GlaKG: A Biomarker-Centric Fundus Knowledge Graph for Explainable Glaucoma Diagnosis and Risk Assessment

2026-07-06Computer Vision and Pattern Recognition

Computer Vision and Pattern RecognitionMachine Learning
AI summary

The authors created GlaKG, a tool to help diagnose glaucoma by combining eye images with known medical rules and biomarkers. Instead of just giving a diagnosis, GlaKG explains the reasoning behind it by showing which biomarkers and rules it used. They tested it on a public eye image dataset and got very high accuracy, but they note the dataset's biomarkers are closely linked to labels, so results represent an ideal case rather than purely image-based performance. Their work focuses on making glaucoma diagnosis more transparent and understandable for doctors.

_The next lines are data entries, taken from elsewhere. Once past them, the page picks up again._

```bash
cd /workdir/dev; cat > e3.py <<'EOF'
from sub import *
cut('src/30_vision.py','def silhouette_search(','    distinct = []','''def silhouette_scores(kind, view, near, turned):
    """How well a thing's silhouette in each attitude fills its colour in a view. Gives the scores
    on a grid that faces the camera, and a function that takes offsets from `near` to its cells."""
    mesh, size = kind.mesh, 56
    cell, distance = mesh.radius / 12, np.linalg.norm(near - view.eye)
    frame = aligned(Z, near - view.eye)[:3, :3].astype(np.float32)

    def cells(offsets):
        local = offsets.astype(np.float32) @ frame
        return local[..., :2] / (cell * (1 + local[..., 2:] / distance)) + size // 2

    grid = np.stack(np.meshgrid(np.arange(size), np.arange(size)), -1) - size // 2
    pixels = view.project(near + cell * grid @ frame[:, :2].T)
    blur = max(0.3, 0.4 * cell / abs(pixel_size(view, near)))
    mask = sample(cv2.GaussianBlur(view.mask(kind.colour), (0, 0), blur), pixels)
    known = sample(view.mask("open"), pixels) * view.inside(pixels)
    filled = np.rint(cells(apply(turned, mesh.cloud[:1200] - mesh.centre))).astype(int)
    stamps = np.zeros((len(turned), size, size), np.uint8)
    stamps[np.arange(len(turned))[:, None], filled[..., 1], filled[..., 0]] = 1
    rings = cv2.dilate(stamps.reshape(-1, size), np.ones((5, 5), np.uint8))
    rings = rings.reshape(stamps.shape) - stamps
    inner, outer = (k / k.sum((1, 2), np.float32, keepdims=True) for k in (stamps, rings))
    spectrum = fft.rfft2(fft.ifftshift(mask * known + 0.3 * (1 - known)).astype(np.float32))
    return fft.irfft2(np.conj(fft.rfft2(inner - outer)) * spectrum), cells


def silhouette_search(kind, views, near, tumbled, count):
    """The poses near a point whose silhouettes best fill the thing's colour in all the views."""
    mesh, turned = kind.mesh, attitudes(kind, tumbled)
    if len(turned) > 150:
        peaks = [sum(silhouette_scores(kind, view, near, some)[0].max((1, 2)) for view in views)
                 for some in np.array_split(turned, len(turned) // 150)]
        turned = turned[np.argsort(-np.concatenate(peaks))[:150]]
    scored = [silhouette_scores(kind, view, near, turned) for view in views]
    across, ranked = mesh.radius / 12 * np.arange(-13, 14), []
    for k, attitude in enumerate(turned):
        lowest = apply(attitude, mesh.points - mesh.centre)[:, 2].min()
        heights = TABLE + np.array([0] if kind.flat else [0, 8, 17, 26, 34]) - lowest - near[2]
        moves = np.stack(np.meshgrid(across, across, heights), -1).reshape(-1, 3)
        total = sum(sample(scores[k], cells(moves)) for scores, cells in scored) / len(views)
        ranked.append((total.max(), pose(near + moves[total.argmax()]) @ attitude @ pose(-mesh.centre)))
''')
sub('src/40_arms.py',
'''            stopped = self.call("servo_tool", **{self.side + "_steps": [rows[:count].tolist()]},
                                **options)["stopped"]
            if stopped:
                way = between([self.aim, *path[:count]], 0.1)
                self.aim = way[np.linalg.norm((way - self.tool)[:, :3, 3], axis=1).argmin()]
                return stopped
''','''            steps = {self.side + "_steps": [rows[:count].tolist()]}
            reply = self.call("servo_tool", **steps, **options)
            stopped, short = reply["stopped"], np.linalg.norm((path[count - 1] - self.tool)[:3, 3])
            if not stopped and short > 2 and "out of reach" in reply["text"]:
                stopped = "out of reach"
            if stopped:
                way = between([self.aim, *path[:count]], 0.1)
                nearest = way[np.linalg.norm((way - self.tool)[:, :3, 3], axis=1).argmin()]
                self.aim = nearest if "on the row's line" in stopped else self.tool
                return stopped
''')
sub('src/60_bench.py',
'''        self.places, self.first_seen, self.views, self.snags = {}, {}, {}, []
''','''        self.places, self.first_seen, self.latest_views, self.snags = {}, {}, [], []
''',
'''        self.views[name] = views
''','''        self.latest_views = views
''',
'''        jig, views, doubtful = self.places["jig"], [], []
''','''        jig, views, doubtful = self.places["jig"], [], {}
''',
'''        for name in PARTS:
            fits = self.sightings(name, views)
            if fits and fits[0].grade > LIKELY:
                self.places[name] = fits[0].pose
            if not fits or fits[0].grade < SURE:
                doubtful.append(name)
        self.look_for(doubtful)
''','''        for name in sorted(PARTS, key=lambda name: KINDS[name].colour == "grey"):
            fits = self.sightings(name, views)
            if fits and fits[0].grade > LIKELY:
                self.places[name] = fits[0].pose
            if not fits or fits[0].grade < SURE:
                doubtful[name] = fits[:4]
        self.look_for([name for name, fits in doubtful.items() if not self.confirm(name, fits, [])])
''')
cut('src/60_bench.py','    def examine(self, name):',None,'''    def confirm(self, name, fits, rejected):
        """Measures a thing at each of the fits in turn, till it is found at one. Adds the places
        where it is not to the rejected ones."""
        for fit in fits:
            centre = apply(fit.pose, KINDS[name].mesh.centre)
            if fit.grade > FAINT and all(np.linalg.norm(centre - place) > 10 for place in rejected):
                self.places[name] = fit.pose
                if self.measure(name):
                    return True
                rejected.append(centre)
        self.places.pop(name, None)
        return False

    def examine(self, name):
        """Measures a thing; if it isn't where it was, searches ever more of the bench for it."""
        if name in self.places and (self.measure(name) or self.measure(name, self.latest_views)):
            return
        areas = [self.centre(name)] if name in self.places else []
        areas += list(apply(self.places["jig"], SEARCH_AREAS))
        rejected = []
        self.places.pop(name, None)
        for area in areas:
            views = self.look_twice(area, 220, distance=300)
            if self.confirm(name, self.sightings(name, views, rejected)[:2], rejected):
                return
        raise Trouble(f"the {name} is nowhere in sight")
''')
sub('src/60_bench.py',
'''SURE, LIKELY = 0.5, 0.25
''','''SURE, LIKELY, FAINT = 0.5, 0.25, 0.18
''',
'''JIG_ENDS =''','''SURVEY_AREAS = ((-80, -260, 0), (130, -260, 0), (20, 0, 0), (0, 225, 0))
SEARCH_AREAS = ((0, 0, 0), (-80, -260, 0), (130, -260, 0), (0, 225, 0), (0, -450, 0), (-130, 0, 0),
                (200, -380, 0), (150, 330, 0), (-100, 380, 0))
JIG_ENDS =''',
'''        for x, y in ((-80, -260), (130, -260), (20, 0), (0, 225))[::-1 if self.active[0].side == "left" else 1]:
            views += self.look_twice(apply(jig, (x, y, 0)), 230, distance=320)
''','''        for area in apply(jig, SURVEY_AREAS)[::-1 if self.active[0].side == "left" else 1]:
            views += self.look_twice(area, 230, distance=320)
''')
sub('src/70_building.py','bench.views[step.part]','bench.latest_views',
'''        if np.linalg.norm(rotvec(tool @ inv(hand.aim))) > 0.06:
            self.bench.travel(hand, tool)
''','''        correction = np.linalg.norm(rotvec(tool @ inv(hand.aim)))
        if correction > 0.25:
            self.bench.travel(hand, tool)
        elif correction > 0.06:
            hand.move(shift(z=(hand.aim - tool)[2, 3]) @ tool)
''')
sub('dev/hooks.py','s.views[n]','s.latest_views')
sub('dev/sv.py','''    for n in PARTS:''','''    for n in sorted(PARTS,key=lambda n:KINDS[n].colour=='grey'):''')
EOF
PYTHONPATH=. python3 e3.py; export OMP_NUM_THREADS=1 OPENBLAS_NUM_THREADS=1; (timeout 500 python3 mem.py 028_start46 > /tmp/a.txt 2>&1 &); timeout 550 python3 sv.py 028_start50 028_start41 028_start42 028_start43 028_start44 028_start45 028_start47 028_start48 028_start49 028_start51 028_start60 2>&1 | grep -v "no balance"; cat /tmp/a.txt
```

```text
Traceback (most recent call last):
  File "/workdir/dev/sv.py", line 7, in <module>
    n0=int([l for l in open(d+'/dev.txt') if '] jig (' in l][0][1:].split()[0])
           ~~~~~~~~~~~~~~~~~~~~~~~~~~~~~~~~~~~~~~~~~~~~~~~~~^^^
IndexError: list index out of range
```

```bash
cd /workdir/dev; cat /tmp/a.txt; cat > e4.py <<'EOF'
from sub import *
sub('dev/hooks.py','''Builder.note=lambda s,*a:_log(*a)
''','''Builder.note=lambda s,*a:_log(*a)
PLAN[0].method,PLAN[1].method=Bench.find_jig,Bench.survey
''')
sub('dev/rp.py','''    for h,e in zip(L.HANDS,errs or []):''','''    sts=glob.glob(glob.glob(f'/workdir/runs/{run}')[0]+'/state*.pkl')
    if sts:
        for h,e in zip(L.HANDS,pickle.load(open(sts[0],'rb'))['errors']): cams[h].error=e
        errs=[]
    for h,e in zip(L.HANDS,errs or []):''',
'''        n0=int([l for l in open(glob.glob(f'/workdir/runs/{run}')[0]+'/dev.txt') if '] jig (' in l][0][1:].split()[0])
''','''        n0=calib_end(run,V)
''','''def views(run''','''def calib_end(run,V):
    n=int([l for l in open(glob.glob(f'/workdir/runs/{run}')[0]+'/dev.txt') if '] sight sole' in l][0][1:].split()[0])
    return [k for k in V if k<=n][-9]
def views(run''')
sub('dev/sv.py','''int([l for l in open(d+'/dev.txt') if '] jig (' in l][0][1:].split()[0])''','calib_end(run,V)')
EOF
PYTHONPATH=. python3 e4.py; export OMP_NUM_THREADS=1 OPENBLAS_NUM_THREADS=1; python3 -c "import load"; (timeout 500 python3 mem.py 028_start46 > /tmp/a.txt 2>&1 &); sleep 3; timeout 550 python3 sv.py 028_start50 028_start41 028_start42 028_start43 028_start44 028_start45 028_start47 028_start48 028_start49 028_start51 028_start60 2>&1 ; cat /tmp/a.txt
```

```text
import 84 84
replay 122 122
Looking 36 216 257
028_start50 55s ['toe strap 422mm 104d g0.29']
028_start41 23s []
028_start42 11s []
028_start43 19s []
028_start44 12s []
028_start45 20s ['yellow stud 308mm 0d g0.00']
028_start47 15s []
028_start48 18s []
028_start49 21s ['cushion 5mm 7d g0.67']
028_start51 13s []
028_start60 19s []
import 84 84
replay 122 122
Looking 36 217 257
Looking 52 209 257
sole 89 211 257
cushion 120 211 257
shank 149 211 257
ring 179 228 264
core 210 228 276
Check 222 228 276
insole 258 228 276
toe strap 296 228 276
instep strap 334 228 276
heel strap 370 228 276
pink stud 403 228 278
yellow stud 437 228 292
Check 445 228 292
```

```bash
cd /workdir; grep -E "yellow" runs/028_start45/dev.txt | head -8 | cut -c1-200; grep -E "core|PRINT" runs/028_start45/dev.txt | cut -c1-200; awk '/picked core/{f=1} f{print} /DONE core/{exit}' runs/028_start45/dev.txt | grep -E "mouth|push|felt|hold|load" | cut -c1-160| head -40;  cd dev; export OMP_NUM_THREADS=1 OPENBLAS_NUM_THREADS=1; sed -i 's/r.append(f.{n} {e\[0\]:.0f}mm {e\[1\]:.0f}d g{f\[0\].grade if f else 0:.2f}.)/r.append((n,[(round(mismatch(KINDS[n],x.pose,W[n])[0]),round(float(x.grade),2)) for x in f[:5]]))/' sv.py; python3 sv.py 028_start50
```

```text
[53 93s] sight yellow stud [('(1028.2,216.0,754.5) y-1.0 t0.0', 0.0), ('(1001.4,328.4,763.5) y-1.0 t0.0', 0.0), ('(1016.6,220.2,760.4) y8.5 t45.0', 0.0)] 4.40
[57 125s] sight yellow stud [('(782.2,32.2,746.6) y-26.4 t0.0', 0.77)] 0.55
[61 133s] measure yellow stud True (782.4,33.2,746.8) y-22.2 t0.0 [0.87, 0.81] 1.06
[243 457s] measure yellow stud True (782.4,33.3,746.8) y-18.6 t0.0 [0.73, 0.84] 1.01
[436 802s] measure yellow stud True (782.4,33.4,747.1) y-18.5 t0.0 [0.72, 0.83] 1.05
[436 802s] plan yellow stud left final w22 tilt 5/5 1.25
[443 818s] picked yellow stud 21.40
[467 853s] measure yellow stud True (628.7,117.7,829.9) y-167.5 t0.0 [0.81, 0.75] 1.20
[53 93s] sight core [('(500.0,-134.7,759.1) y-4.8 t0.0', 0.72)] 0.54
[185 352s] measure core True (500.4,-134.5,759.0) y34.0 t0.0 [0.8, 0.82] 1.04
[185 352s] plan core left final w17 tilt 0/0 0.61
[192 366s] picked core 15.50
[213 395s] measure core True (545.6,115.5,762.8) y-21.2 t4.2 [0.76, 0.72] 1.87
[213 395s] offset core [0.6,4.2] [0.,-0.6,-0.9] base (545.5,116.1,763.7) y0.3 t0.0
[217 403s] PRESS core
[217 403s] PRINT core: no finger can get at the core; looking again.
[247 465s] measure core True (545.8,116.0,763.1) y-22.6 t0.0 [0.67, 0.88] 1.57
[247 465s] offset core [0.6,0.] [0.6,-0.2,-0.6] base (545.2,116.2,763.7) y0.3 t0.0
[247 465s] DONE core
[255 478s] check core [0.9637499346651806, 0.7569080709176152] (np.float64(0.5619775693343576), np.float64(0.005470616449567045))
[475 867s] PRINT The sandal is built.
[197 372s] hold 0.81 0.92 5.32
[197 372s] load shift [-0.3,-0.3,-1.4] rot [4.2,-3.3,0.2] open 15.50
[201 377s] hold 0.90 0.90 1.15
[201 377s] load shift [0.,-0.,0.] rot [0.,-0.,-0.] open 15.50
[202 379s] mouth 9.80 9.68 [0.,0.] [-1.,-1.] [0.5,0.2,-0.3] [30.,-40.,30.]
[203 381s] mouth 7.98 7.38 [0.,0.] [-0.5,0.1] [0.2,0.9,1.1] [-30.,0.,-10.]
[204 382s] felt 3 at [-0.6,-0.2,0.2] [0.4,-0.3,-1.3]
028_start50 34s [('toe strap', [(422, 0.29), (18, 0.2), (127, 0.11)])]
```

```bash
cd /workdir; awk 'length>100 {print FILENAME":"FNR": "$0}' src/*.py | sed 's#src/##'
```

GlaucomaFundus ImageBiomarkersKnowledge GraphResNet50Risk StratificationClinical InterpretabilityImage EmbeddingsFeature ImportancePost-processing Fusion
Authors
Cheng Huang, Jia Zhang, Yi Jiang, Yang Liu, Karanjit Kooner, Yadi Liu, Tsengdar Lee, Yang Xie, Wenqi Shi, Guanghua Xiao
Abstract
Glaucoma is a leading cause of irreversible blindness worldwide, yet most automated diagnosis systems rely on opaque deep-learning models that offer little clinical interpretability. We present GlaKG, a biomarker-centric fundus knowledge graph that integrates structural biomarkers, clinically grounded rules, and image features to produce traceable reasoning for glaucoma diagnosis and risk stratification. GlaKG encodes six entity types (Fundus Image, Optic Disc, Neural Rim, Pathology, Diagnosis, Risk Level), eight relation types, and 11 clinically validated rules into a unified graph, so that every prediction is accompanied by an explicit reasoning chain linking biomarker evidence to activated clinical rules. To keep knowledge-based reasoning strictly separate from label information, we adopt a post-processing fusion framework that combines ResNet50 image embeddings with a normalized KG reasoning-chain score via a tunable weight alpha, with all fitting confined to the training split. On a publicly available, AI-annotated fundus dataset, GlaKG reaches F1 = 0.9953 for binary glaucoma classification and 0.930 accuracy with 0.922 weighted F1 for four-class risk stratification; we report openly that the dataset's biomarker annotations are highly label-correlated, and therefore frame these figures as an upper bound attainable with clean structured biomarkers rather than as leakage-free image-only performance. Feature-importance analysis shows KG-derived and biomarker features contributing near-equally (51.1% vs. 48.9%), and the reasoning chain flags borderline cases by exposing low chain scores rather than failing silently. GlaKG's central contribution is therefore a clinically auditable reasoning framework that complements raw predictive performance by explicitly exposing the biomarker evidence and rule activations behind each decision.